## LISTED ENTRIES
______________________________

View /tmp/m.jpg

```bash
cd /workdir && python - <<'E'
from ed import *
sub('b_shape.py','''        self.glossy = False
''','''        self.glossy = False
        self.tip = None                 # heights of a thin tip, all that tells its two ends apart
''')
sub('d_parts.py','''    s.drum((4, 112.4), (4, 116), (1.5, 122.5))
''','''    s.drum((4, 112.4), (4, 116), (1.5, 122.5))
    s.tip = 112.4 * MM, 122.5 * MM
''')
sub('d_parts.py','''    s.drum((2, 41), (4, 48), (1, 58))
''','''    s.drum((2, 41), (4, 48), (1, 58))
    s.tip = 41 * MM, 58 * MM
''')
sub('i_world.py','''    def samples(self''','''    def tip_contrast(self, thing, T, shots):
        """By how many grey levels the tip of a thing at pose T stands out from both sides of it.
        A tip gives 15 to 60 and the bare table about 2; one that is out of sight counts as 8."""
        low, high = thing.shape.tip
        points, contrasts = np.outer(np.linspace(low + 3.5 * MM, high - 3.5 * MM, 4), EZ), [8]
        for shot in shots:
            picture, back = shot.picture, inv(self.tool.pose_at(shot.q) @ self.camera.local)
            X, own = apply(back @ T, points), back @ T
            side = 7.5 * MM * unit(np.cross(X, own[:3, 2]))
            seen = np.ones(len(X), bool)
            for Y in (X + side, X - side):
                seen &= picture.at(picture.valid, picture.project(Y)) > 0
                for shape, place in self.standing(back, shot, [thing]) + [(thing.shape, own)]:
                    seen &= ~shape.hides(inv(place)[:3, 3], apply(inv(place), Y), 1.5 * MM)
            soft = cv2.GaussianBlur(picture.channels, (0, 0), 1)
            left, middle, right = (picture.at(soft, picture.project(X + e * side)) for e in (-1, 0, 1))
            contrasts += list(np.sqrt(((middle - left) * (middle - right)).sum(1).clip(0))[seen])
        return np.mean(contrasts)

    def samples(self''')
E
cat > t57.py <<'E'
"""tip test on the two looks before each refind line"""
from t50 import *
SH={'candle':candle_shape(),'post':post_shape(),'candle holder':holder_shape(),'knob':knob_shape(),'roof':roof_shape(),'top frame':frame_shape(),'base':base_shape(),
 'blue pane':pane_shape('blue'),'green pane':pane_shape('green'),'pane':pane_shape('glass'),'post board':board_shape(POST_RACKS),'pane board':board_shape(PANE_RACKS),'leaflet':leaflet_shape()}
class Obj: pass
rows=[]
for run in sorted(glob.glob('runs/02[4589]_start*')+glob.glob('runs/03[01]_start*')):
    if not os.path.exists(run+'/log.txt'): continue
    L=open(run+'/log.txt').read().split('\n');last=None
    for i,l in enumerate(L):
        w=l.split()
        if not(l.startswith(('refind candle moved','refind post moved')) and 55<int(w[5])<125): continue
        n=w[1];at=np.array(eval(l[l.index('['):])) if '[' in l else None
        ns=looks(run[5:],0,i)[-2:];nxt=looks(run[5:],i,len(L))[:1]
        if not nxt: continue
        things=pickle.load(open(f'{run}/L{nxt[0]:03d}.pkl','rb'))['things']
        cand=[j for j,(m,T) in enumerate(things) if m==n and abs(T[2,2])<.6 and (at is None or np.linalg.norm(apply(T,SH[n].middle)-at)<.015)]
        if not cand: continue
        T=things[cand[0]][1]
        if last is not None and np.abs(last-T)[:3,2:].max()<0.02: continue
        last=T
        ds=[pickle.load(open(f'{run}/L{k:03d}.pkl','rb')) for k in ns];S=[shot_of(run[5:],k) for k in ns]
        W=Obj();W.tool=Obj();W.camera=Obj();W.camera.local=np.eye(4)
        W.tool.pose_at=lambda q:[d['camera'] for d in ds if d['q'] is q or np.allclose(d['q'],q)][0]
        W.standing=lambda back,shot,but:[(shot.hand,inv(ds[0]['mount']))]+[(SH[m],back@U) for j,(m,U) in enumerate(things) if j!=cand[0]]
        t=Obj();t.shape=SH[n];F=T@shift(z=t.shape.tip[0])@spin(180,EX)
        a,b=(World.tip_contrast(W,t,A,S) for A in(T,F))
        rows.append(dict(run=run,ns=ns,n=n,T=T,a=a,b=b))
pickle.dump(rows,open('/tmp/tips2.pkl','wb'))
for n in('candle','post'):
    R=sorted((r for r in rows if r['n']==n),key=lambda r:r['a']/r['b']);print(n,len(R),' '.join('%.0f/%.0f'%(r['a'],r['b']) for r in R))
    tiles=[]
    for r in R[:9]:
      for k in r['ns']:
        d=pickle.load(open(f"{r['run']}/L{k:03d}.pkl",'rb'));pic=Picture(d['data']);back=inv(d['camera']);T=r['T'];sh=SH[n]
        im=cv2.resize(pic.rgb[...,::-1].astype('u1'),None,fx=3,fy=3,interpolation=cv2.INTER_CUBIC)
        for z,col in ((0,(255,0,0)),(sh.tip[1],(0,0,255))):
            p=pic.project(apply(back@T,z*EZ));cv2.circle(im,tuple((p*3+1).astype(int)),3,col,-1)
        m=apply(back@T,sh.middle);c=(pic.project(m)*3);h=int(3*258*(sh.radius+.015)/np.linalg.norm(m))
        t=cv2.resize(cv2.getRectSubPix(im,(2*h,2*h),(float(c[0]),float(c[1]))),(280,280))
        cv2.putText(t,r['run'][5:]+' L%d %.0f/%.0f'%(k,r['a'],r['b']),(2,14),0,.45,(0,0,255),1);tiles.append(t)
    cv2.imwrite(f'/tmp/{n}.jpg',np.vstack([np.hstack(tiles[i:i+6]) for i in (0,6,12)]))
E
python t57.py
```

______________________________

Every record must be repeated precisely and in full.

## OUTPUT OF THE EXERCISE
View /tmp/m.jpg

```bash
cd /workdir && python - <<'E'
from ed import *
sub('b_shape.py','''        self.glossy = False
''','''        self.glossy = False
        self.tip = None                 # heights of a thin tip, all that tells its two ends apart
''')
sub('d_parts.py','''    s.drum((4, 112.4), (4, 116), (1.5, 122.5))
''','''    s.drum((4, 112.4), (4, 116), (1.5, 122.5))
    s.tip = 112.4 * MM, 122.5 * MM
''')
sub('d_parts.py','''    s.drum((2, 41), (4, 48), (1, 58))
''','''    s.drum((2, 41), (4, 48), (1, 58))
    s.tip = 41 * MM, 58 * MM
''')
sub('i_world.py','''    def samples(self''','''    def tip_contrast(self, thing, T, shots):
        """By how many grey levels the tip of a thing at pose T stands out from both sides of it.
        A tip gives 15 to 60 and the bare table about 2; one that is out of sight counts as 8."""
        low, high = thing.shape.tip
        points, contrasts = np.outer(np.linspace(low + 3.5 * MM, high - 3.5 * MM, 4), EZ), [8]
        for shot in shots:
            picture, back = shot.picture, inv(self.tool.pose_at(shot.q) @ self.camera.local)
            X, own = apply(back @ T, points), back @ T
            side = 7.5 * MM * unit(np.cross(X, own[:3, 2]))
            seen = np.ones(len(X), bool)
            for Y in (X + side, X - side):
                seen &= picture.at(picture.valid, picture.project(Y)) > 0
                for shape, place in self.standing(back, shot, [thing]) + [(thing.shape, own)]:
                    seen &= ~shape.hides(inv(place)[:3, 3], apply(inv(place), Y), 1.5 * MM)
            soft = cv2.GaussianBlur(picture.channels, (0, 0), 1)
            left, middle, right = (picture.at(soft, picture.project(X + e * side)) for e in (-1, 0, 1))
            contrasts += list(np.sqrt(((middle - left) * (middle - right)).sum(1).clip(0))[seen])
        return np.mean(contrasts)

    def samples(self''')
E
cat > t57.py <<'E'
"""tip test on the two looks before each refind line"""
from t50 import *
SH={'candle':candle_shape(),'post':post_shape(),'candle holder':holder_shape(),'knob':knob_shape(),'roof':roof_shape(),'top frame':frame_shape(),'base':base_shape(),
 'blue pane':pane_shape('blue'),'green pane':pane_shape('green'),'pane':pane_shape('glass'),'post board':board_shape(POST_RACKS),'pane board':board_shape(PANE_RACKS),'leaflet':leaflet_shape()}
class Obj: pass
rows=[]
for run in sorted(glob.glob('runs/02[4589]_start*')+glob.glob('runs/03[01]_start*')):
    if not os.path.exists(run+'/log.txt'): continue
    L=open(run+'/log.txt').read().split('\n');last=None
    for i,l in enumerate(L):
        w=l.split()
        if not(l.startswith(('refind candle moved','refind post moved')) and 55<int(w[5])<125): continue
        n=w[1];at=np.array(eval(l[l.index('['):])) if '[' in l else None
        ns=looks(run[5:],0,i)[-2:];nxt=looks(run[5:],i,len(L))[:1]
        if not nxt: continue
        things=pickle.load(open(f'{run}/L{nxt[0]:03d}.pkl','rb'))['things']
        cand=[j for j,(m,T) in enumerate(things) if m==n and abs(T[2,2])<.6 and (at is None or np.linalg.norm(apply(T,SH[n].middle)-at)<.015)]
        if not cand: continue
        T=things[cand[0]][1]
        if last is not None and np.abs(last-T)[:3,2:].max()<0.02: continue
        last=T
        ds=[pickle.load(open(f'{run}/L{k:03d}.pkl','rb')) for k in ns];S=[shot_of(run[5:],k) for k in ns]
        W=Obj();W.tool=Obj();W.camera=Obj();W.camera.local=np.eye(4)
        W.tool.pose_at=lambda q:[d['camera'] for d in ds if d['q'] is q or np.allclose(d['q'],q)][0]
        W.standing=lambda back,shot,but:[(shot.hand,inv(ds[0]['mount']))]+[(SH[m],back@U) for j,(m,U) in enumerate(things) if j!=cand[0]]
        t=Obj();t.shape=SH[n];F=T@shift(z=t.shape.tip[0])@spin(180,EX)
        a,b=(World.tip_contrast(W,t,A,S) for A in(T,F))
        rows.append(dict(run=run,ns=ns,n=n,T=T,a=a,b=b))
pickle.dump(rows,open('/tmp/tips2.pkl','wb'))
for n in('candle','post'):
    R=sorted((r for r in rows if r['n']==n),key=lambda r:r['a']/r['b']);print(n,len(R),' '.join('%.0f/%.0f'%(r['a'],r['b']) for r in R))
    tiles=[]
    for r in R[:9]:
      for k in r['ns']:
        d=pickle.load(open(f"{r['run']}/L{k:03d}.pkl",'rb'));pic=Picture(d['data']);back=inv(d['camera']);T=r['T'];sh=SH[n]
        im=cv2.resize(pic.rgb[...,::-1].astype('u1'),None,fx=3,fy=3,interpolation=cv2.INTER_CUBIC)
        for z,col in ((0,(255,0,0)),(sh.tip[1],(0,0,255))):
            p=pic.project(apply(back@T,z*EZ));cv2.circle(im,tuple((p*3+1).astype(int)),3,col,-1)
        m=apply(back@T,sh.middle);c=(pic.project(m)*3);h=int(3*258*(sh.radius+.015)/np.linalg.norm(m))
        t=cv2.resize(cv2.getRectSubPix(im,(2*h,2*h),(float(c[0]),float(c[1]))),(280,280))
        cv2.putText(t,r['run'][5:]+' L%d %.0f/%.0f'%(k,r['a'],r['b']),(2,14),0,.45,(0,0,255),1);tiles.append(t)
    cv2.imwrite(f'/tmp/{n}.jpg',np.vstack([np.hstack(tiles[i:i+6]) for i in (0,6,12)]))
E
python t57.py
```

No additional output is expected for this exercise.